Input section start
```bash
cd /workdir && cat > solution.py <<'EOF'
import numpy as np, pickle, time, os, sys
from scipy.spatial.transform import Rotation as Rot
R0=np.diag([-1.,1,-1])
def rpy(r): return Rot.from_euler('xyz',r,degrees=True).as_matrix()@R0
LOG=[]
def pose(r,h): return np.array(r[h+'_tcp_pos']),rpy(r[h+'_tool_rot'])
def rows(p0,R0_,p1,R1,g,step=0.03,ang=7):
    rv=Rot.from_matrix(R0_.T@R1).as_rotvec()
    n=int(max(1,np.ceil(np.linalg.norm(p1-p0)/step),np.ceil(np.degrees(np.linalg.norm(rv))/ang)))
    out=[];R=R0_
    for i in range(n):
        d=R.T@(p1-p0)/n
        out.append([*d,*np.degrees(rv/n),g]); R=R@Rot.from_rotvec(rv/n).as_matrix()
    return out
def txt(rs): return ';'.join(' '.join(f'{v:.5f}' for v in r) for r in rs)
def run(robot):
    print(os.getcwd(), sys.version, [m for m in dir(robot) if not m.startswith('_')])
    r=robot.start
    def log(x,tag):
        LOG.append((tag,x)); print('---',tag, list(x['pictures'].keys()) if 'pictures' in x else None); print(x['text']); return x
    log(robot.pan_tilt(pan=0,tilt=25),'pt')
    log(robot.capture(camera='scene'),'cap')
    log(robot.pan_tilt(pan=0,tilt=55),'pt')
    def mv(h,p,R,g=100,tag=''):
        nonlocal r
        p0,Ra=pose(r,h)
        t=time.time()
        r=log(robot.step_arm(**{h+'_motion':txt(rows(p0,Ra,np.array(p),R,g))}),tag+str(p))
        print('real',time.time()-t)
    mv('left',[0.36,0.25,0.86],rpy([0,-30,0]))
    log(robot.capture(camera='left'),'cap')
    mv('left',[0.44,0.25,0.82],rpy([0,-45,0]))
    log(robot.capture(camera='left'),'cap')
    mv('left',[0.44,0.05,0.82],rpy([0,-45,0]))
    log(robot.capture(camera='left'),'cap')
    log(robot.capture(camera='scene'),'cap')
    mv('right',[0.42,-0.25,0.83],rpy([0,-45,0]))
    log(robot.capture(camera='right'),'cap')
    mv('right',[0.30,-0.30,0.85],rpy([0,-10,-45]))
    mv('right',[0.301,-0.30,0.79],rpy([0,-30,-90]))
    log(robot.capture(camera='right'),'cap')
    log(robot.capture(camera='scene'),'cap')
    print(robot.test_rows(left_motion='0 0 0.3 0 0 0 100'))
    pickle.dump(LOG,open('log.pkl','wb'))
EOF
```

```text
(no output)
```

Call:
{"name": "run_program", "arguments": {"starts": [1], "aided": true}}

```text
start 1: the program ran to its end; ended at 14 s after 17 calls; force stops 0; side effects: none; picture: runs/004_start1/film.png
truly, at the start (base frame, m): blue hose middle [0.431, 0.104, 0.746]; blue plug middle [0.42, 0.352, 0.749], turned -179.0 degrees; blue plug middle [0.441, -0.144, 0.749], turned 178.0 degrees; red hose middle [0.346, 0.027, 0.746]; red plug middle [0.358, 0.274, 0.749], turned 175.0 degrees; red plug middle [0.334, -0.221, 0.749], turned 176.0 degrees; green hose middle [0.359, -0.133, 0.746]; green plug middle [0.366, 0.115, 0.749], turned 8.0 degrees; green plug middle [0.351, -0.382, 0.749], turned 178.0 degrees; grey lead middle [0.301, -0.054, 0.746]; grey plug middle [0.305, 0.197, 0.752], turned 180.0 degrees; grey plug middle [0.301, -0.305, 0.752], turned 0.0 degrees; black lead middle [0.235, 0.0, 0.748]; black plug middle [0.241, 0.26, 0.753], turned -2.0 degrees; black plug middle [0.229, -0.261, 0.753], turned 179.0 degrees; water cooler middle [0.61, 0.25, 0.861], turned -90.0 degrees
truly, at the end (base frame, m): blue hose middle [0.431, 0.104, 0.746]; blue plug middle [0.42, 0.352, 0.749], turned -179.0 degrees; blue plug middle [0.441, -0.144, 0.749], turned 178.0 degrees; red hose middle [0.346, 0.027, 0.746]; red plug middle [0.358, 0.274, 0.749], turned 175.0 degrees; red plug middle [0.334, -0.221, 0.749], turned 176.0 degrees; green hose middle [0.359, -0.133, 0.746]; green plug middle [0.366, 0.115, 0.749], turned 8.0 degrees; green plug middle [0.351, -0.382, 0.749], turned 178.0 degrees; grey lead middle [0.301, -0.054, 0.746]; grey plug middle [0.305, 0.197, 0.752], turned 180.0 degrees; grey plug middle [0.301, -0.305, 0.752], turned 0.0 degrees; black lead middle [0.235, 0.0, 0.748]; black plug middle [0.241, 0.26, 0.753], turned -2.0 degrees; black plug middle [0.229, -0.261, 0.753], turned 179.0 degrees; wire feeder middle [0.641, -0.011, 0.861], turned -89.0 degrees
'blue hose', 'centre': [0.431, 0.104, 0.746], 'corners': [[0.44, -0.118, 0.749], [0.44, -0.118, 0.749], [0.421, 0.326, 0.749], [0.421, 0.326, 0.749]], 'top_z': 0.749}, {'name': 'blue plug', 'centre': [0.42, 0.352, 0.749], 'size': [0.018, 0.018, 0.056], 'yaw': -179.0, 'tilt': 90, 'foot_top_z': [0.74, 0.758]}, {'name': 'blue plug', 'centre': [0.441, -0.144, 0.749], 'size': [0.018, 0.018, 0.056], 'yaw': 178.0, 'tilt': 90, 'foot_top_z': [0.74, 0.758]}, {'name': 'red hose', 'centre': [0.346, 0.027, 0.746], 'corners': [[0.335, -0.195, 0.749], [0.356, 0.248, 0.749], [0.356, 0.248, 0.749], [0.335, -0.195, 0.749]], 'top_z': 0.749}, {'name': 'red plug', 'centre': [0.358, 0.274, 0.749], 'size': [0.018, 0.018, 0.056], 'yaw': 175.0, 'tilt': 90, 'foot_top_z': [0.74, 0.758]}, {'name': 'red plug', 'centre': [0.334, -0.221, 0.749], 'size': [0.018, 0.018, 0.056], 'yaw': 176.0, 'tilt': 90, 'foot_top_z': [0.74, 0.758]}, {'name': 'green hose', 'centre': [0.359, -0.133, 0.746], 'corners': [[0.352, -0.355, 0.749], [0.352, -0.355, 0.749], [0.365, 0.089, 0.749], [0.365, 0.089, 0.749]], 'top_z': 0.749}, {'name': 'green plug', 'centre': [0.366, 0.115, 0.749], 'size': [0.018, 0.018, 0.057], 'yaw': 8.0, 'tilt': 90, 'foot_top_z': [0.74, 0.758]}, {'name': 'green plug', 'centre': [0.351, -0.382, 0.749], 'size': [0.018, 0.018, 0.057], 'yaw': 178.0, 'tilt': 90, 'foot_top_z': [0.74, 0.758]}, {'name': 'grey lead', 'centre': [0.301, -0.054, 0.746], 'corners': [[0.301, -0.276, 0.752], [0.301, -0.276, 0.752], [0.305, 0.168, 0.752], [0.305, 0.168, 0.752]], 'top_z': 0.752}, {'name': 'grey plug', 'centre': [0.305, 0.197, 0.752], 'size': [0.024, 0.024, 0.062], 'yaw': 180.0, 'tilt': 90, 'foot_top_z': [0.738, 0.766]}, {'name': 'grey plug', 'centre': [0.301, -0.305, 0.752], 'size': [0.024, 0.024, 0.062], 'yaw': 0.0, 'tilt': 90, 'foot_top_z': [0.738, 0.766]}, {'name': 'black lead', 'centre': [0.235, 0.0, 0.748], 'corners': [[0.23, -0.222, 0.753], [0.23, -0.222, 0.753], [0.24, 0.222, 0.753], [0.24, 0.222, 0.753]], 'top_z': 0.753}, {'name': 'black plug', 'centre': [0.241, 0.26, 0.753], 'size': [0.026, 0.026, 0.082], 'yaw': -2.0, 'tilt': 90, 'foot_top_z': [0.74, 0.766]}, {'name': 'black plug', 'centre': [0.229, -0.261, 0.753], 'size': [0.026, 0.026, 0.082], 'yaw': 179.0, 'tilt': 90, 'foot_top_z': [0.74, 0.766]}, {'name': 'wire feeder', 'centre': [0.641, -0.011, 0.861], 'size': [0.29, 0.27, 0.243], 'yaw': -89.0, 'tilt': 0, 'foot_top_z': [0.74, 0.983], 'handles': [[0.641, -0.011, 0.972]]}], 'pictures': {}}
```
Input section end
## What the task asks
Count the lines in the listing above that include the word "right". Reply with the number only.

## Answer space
5